A test which says that a vaccine is 95% effective is one in which you start with two equal groups of people. One is injected with the vaccine, the other with a placebo.  They are subjected to the same risk of infection until the placebo group develops 100 cases of Covid-19 while the vaccinated group develops only 5 cases. The assumption is that the other 95 cases which did not occur in the vaccinated group were prevented by the vaccine, therefore it is 95% effective.  Statistically, one would like to have larger numbers, perhaps 1000 cases in the placebo group and 50 in the vaccinated group, so that one can put small error bars on the 95% effectiveness number.

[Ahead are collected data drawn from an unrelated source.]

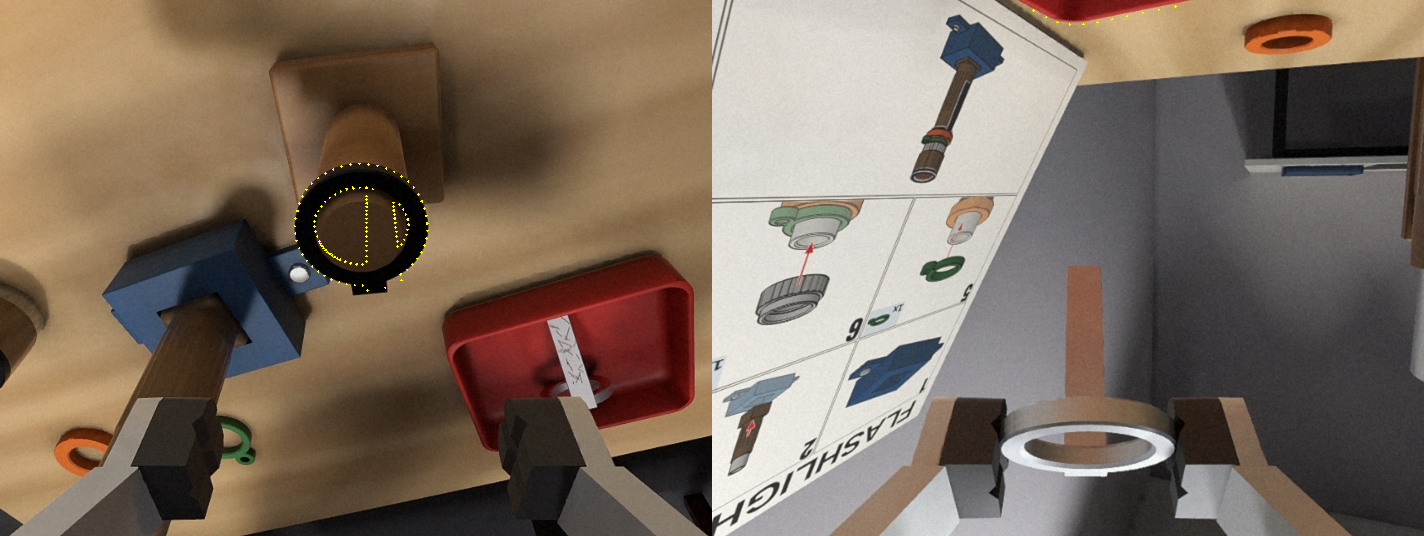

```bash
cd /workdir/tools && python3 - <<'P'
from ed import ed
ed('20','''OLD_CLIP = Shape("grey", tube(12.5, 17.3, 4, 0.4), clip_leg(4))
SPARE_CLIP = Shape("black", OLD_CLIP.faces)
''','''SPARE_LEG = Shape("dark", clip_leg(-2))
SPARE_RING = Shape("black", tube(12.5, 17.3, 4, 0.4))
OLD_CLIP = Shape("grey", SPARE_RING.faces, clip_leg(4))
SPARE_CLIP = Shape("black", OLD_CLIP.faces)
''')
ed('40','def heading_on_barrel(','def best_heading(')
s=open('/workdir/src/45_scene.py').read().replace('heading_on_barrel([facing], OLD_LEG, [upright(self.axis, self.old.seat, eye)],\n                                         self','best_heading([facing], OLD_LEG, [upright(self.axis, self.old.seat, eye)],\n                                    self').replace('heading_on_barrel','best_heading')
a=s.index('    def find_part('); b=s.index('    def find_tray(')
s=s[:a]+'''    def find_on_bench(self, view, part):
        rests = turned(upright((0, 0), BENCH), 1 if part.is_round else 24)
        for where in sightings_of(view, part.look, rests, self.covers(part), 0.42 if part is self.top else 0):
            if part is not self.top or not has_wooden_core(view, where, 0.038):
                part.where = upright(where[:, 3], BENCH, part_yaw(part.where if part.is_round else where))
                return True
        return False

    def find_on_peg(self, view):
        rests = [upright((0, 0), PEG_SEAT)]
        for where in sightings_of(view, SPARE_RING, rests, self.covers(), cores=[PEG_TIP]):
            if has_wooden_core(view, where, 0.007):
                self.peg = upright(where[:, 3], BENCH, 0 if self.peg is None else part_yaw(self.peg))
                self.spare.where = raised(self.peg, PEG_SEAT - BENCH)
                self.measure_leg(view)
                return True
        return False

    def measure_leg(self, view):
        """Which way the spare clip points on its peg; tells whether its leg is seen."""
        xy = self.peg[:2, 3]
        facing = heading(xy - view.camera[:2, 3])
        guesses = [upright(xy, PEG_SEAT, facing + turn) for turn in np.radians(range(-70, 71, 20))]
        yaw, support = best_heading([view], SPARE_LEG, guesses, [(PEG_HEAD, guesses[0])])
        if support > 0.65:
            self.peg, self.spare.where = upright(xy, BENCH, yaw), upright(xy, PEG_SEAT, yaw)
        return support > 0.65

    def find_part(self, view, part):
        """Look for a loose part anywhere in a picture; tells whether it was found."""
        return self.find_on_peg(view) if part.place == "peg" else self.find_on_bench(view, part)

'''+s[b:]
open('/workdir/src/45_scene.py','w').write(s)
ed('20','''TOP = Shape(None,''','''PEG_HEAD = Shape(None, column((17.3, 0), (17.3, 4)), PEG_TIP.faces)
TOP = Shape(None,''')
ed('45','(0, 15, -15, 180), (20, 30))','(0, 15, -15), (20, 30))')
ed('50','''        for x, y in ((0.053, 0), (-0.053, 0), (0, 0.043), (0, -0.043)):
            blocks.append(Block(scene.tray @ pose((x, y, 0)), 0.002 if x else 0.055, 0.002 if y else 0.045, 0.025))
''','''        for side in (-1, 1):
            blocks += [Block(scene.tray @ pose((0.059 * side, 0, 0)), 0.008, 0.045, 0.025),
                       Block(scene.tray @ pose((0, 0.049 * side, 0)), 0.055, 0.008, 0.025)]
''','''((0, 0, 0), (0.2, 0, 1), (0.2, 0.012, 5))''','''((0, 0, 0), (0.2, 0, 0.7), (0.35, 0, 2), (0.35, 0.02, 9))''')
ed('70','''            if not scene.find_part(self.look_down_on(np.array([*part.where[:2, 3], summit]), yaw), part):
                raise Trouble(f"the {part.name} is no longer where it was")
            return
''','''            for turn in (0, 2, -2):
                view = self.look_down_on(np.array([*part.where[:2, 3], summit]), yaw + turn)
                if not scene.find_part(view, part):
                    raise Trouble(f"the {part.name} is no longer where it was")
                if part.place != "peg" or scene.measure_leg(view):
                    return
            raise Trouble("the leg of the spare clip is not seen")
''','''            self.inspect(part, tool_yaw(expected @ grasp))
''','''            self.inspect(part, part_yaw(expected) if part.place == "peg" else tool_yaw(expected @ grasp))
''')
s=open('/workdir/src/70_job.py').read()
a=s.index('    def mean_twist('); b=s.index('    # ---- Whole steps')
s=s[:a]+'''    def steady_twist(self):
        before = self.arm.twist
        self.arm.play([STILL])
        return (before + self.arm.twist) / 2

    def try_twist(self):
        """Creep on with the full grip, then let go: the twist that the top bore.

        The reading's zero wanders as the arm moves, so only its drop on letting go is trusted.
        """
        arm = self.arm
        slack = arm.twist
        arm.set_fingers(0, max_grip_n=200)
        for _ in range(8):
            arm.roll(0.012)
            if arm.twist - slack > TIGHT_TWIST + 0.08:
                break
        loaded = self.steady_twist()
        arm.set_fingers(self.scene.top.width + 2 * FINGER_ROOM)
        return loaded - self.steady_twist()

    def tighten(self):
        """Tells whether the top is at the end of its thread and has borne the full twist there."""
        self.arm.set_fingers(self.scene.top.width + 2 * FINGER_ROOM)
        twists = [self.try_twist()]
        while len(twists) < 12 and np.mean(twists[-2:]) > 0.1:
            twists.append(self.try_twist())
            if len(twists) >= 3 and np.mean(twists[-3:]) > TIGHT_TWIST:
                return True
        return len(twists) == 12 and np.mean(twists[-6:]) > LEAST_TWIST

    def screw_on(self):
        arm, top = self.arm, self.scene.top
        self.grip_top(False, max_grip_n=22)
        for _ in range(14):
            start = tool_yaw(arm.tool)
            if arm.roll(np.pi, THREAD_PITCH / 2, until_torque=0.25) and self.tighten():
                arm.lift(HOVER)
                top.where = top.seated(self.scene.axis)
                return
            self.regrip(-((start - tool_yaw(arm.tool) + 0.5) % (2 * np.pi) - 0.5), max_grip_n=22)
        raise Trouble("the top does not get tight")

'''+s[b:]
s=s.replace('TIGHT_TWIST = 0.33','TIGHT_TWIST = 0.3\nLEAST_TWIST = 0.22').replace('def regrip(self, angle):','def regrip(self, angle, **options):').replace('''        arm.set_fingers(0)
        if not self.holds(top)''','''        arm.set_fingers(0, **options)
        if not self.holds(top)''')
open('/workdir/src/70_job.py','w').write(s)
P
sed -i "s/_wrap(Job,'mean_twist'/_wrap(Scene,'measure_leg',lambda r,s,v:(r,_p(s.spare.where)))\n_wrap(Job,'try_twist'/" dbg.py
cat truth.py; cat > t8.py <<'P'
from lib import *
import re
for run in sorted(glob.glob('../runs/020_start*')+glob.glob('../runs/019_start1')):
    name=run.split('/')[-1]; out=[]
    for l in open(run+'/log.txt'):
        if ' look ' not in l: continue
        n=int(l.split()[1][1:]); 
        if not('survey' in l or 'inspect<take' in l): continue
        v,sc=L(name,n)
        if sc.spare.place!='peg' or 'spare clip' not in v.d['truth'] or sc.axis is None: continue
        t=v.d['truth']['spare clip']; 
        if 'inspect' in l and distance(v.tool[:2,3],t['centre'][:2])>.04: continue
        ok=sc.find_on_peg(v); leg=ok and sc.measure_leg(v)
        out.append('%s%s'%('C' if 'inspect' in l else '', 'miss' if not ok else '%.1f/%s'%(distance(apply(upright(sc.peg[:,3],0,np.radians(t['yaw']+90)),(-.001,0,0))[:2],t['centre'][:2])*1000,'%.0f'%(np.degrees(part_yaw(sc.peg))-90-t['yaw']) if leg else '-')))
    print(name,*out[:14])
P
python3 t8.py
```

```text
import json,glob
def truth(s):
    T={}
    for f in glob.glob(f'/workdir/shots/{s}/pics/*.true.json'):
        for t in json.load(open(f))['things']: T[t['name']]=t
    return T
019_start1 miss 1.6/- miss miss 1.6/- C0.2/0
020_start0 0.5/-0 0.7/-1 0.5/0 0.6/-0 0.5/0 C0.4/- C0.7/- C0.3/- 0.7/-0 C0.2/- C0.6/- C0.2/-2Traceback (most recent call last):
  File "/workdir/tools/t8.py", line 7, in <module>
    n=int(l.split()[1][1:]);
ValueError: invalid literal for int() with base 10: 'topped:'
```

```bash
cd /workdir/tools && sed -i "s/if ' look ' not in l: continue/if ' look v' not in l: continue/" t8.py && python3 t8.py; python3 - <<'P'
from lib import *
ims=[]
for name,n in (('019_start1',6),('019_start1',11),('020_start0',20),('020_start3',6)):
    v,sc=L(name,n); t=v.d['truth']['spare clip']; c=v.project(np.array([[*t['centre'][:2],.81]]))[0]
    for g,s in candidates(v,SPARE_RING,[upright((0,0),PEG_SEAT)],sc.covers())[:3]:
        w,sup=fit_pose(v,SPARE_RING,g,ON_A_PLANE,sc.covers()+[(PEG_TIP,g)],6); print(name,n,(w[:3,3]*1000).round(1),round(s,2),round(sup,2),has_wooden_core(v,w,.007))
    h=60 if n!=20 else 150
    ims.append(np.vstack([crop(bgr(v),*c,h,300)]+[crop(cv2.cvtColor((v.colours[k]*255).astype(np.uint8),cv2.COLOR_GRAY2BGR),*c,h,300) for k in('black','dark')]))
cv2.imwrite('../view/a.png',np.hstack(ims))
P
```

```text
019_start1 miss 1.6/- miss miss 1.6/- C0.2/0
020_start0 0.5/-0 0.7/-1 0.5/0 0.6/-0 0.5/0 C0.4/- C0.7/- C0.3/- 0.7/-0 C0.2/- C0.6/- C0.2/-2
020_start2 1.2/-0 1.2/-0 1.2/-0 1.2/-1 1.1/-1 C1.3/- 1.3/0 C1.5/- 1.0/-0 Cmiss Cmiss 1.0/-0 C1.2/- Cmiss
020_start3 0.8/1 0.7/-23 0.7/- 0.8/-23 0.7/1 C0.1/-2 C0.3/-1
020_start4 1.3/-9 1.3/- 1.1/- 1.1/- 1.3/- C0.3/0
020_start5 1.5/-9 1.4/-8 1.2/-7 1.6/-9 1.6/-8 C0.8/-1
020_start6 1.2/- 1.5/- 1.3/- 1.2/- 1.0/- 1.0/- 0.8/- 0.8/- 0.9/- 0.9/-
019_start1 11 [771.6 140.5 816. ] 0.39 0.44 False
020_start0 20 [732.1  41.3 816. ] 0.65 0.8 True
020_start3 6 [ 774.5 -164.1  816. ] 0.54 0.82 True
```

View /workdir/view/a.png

Other Covid-19 vaccines now in common use are:

            Johnson & Johnson – US – Viral vector vaccine

            AstraZeneca – UK – Viral vector vaccine

Sputnik V – Russia – Viral vector vaccine

CoronaVac – China – Dead virus vaccine

As someone with significant scientific experience, thought admittedly not in virology, I would make the following observations comparing mRNA vaccines (like Pfizer and Moderna) to these other vaccines.  The other vaccines involve injecting other complete foreign organisms into the patient’s body.  To the extent that these organisms are not as dead, or as attenuated, or as innocuous as intended, they represent a risk in themselves.  Reliable procedures and quality controls should guarantee their safety, but in this regard the mRNA vaccines are more inherently safe.  In the vector-based vaccines, the presence of the vector, with its substantial range of additional alien proteins, there is the possibility of distracting and defusing the patient’s immune response. In the mRNA vaccine, the only alien protein presented to the immune system is that of the target pathogen. However, the dead and attenuated virus vaccines do have some advantages.  In the case of both the mRNA and viral vector vaccines, the immune response is directed at one particular protein from the pathogen rather than at the pathogen in general with all of its other alien proteins.  If the pathogen happens to undergo a variation in the single target protein, the effectiveness of the vaccine may then fail for that variant and one could be back to zero.   While for a dead or attenuated pathogen vaccine, the immune system would be familiar with, and prepared to deal with, other proteins within the pathogen, thereby retaining much of its efficacy despite a variation in any single protein.